Dreaming big with property
Owning your own home has long been the Australian dream. Even if it means making a significant upfront investment, the long term gains are generally personally and financially rewarding.
According to the Australian Bureau of Statistics, the price of an average Australian home increased by about seven per cent a year between 1986 and 2013. In dollar terms, the average home has grown in value by 6.3 times over the last 27 years.i
Residential investment property returns have also been strong in recent decades. According to the 2014 Russell Investments/ASX Long-term Investing Report, annual pre-tax returns for Australian residential property investments were 6.1 per cent for the 10 years ended December 2013, and 9.9 per cent over 20 years.ii
Advantages of home ownership
While property prices will continue to have good years and bad going forward, history suggests that if held for at least ten years the return overall should be positive.
Not only has property delivered good returns for home owners and investors, but chances are, as an owner, you would have been able to put your own stamp on the property which can be extremely satisfying.
In order to reap the benefits of property investment, you may need to make some short-term financial sacrifices. Buying a home generally requires a significant deposit and a hefty mortgage, but with careful planning it need not mean a complete change of lifestyle.
When you buy a home to live in, rather than as an investment, your loan is not tax deductible. So, the quicker you repay your mortgage the more you save in interest and the sooner you can redirect income into investments.
Step up repayments
The first step towards paying off your home sooner is to understand your loan – how much you owe, how much you are paying in principal and interest and where are the repayments coming from.

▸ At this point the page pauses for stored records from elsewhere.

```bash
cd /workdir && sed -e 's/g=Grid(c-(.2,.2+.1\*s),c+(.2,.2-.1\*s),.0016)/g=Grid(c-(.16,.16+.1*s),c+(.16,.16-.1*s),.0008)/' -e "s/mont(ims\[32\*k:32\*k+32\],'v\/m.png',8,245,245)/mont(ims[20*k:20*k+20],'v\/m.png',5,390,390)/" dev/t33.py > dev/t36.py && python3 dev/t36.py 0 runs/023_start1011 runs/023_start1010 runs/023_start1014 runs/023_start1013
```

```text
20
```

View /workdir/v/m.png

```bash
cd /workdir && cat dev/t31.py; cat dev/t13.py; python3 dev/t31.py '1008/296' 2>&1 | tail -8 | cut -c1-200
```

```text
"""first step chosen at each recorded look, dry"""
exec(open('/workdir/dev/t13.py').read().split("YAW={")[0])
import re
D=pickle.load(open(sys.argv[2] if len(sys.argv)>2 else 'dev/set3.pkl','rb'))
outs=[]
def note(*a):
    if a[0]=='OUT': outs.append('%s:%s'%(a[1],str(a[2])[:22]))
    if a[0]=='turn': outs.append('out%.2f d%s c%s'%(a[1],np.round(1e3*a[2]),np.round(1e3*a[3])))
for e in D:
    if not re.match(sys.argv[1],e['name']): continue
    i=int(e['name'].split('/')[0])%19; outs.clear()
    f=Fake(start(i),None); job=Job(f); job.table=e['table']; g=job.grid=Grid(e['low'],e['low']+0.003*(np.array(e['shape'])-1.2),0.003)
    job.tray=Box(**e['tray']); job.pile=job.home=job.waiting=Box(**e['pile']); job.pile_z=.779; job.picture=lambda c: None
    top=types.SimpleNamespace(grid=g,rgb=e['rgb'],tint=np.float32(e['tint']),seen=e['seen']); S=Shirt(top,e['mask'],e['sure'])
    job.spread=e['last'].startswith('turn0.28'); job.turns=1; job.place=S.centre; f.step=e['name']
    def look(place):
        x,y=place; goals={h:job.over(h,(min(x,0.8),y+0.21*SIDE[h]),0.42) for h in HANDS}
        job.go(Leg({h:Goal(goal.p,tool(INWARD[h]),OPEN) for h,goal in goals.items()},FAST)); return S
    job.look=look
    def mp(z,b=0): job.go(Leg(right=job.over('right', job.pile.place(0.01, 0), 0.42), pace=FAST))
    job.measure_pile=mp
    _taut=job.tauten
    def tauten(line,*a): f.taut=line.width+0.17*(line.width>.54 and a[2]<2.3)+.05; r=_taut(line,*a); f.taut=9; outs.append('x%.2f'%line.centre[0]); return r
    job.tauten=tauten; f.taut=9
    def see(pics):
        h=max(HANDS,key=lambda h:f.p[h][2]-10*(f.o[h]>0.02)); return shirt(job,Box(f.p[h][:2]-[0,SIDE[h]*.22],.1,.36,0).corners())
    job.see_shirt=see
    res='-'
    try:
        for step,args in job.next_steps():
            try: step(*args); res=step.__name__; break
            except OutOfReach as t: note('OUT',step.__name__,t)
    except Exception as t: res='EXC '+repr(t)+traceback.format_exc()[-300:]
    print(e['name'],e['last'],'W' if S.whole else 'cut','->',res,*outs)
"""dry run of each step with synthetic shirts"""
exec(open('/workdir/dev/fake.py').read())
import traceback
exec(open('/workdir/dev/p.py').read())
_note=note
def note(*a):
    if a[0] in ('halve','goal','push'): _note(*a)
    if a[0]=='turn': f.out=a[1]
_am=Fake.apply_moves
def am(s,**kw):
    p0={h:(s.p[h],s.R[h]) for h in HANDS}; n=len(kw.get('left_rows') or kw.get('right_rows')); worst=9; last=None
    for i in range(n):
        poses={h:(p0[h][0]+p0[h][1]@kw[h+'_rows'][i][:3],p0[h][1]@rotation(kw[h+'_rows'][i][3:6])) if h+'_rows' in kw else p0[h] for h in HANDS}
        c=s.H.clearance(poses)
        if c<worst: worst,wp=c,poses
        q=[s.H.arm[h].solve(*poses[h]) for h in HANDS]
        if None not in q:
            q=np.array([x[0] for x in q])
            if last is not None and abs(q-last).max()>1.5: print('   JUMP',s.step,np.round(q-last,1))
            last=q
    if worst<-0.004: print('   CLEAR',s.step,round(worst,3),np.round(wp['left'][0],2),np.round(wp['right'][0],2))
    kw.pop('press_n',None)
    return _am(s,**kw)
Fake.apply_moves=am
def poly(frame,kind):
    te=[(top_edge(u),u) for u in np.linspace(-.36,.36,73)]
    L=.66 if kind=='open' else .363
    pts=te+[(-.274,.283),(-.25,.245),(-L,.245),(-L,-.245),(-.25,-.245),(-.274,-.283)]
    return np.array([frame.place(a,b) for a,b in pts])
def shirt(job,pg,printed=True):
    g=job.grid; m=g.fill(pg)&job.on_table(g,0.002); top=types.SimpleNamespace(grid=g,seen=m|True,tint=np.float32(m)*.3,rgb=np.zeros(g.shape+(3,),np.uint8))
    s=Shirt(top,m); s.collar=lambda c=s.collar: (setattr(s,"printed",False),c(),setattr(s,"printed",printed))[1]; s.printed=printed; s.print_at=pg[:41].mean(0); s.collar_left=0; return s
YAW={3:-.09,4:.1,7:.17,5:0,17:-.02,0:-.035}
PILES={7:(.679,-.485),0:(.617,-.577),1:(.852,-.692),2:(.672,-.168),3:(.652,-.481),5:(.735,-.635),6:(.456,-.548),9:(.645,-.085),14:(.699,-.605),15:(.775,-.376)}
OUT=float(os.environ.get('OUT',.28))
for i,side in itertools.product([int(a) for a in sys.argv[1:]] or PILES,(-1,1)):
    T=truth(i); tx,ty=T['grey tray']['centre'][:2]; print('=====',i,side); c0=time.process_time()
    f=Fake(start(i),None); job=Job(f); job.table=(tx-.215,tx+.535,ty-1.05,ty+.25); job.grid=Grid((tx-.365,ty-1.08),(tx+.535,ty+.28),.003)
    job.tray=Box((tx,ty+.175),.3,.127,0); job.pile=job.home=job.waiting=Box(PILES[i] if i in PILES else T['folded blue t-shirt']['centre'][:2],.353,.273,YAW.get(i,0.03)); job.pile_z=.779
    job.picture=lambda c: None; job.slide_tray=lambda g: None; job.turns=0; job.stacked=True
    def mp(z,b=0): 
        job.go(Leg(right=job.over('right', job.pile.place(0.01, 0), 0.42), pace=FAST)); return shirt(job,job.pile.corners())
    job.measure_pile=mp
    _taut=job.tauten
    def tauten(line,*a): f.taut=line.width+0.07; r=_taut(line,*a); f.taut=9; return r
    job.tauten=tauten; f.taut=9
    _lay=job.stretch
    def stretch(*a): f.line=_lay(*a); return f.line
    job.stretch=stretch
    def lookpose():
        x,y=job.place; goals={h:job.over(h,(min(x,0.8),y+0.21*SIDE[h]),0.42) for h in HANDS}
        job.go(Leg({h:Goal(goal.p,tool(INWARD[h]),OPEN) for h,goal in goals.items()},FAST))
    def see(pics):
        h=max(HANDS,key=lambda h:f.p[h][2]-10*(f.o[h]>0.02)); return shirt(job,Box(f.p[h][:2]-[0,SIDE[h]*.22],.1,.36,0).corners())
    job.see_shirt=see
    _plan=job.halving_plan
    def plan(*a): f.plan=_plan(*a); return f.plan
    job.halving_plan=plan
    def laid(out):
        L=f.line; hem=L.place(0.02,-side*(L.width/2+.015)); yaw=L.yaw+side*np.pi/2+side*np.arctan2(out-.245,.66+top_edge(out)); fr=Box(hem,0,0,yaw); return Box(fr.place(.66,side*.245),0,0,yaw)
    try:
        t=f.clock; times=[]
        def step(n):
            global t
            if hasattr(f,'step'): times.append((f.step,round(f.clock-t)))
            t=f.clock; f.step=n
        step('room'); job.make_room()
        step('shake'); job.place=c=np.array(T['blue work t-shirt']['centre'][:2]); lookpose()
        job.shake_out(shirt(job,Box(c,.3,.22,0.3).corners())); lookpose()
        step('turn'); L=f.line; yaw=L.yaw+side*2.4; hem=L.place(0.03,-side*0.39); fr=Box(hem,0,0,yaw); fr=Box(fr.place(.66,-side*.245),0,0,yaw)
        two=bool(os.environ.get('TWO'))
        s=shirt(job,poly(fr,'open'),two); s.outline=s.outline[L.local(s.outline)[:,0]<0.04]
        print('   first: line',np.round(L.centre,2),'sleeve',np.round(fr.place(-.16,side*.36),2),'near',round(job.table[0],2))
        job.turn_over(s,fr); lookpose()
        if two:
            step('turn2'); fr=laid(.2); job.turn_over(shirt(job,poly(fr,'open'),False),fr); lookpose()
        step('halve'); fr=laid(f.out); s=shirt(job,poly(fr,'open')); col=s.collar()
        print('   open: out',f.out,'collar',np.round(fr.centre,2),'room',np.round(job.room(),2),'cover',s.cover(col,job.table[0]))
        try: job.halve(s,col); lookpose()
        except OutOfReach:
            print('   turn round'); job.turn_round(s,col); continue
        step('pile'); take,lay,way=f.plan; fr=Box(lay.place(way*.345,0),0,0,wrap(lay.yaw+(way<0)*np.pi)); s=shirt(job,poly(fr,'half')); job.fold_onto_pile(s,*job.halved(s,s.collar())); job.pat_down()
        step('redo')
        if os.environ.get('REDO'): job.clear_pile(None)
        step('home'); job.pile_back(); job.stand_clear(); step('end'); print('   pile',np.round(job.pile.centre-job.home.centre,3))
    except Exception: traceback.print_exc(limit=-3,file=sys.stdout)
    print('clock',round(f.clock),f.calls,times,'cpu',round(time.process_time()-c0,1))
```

The next steps may include: consolidating any existing debts to ensure you are paying the lowest interest rate possible; making fortnightly rather than monthly repayments to cut down on overall interest costs; and depositing your salary into a mortgage offset account to reduce the interest on your loan.
If you are able to take advantage of the current low interest rates to make more than the minimum monthly repayments you can potentially knock years off your loan. Just be careful you don’t redraw those funds except in an emergency or as part of a well-considered investment strategy.
Once you have built up some equity in your home, or even repaid the loan completely, you can use that equity to invest in other assets such as another property or shares
Borrowing to invest
Borrowing against the equity in your home will increase your overall debt. However, when you borrow for investment purposes you may be able to claim a tax deduction for certain expenses related to owning the investment, such as loan interest charges.
If you choose to invest in property, you may be able to claim depreciation on certain items. You may also be able to claim any rental losses against your taxable income, a strategy known as negative gearing.
In the long run, your property investments should not only increase in value but also provide a valuable source of income when you retire. In the meantime, you may even be able to use some of your rental income to help pay off your home loan sooner.
Remember though, there may also be times when your property is vacant or repairs need to be carried out so you need to factor this in to your plans.
Using the equity in property to invest with can be risky, but with personalised advice from your financial adviser you can develop a strategy to help you meet your financial goals.